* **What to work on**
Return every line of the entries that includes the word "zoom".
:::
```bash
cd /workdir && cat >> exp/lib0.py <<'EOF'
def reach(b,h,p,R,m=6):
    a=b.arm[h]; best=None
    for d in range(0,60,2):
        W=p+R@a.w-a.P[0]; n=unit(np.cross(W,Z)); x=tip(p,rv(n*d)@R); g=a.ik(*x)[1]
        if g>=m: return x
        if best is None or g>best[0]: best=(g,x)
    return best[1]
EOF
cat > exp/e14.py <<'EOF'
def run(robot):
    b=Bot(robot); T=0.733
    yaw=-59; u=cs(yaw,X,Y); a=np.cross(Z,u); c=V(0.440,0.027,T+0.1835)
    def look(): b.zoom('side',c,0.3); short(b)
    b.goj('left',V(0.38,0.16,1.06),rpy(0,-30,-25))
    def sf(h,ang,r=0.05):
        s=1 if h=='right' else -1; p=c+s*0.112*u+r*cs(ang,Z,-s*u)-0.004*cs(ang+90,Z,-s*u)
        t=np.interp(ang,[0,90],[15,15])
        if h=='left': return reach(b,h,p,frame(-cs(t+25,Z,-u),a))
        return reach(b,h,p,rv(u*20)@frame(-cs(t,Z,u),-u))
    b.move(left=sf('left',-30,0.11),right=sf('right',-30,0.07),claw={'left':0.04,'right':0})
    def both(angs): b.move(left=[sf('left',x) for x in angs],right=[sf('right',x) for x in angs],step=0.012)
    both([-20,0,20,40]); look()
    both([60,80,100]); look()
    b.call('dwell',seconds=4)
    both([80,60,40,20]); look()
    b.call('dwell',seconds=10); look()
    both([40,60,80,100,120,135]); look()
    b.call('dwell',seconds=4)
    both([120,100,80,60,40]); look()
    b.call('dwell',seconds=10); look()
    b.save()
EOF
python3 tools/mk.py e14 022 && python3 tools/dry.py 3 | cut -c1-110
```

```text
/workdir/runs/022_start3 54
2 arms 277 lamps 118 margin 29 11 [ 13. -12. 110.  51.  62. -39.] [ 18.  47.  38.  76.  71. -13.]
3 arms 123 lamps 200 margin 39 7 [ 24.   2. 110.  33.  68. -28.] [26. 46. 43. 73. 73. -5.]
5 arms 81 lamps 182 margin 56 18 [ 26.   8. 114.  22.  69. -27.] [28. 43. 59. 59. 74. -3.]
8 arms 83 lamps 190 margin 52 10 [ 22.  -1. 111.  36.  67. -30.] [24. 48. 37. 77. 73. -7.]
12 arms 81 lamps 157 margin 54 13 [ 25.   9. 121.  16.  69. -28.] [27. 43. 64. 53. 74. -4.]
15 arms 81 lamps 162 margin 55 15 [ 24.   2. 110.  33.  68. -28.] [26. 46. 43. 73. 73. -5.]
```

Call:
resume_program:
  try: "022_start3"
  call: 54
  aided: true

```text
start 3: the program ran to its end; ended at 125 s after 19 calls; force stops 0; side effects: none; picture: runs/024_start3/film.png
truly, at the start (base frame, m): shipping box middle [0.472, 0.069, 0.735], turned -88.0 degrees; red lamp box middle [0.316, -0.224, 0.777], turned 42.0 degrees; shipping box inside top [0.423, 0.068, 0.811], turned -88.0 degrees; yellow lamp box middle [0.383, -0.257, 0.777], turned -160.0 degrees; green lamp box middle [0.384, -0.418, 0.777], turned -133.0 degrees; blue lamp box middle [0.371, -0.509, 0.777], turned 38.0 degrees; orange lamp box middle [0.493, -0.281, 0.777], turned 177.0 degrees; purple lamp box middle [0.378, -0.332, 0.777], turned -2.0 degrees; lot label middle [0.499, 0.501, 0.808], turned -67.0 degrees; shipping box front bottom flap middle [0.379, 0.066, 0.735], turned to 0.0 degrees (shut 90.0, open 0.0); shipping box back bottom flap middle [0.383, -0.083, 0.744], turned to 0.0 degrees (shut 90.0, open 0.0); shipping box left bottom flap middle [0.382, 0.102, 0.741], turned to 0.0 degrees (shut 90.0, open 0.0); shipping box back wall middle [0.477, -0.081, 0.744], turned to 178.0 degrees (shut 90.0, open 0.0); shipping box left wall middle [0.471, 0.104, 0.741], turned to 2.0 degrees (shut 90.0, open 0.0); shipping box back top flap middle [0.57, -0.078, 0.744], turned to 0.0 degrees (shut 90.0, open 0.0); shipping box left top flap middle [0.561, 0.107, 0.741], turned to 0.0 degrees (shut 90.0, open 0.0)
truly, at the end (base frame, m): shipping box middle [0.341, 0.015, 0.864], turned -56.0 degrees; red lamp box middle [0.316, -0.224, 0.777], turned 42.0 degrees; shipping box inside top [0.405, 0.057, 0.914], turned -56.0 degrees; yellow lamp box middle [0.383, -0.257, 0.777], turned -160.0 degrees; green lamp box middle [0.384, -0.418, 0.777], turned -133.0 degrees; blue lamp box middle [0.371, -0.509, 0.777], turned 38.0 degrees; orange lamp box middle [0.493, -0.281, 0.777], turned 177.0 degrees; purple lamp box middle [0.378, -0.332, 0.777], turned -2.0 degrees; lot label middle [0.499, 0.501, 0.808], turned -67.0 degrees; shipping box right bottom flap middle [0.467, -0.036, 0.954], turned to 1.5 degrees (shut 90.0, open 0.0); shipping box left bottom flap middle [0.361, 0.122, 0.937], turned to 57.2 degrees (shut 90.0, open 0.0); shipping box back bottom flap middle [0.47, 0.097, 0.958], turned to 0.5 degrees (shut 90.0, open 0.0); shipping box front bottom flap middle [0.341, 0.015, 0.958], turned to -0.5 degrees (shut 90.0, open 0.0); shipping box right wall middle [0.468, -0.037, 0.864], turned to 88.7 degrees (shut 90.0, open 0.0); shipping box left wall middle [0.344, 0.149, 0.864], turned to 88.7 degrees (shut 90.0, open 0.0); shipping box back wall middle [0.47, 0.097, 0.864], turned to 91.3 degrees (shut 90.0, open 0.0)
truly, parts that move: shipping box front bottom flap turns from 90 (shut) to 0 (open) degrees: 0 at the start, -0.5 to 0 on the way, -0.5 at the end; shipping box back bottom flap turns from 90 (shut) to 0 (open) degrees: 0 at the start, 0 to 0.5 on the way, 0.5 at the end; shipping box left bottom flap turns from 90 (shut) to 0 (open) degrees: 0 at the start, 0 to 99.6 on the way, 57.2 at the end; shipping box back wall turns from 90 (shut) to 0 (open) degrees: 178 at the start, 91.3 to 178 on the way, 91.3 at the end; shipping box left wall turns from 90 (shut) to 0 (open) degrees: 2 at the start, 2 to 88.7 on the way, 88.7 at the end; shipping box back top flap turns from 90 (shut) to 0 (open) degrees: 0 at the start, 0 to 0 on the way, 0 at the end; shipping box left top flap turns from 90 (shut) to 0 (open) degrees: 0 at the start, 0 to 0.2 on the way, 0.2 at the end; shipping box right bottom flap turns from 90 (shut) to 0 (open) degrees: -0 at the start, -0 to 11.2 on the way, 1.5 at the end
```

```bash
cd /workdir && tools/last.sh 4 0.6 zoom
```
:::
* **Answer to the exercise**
    def look(): b.zoom('side',c,0.3); short(b)
cd /workdir && tools/last.sh 4 0.6 zoom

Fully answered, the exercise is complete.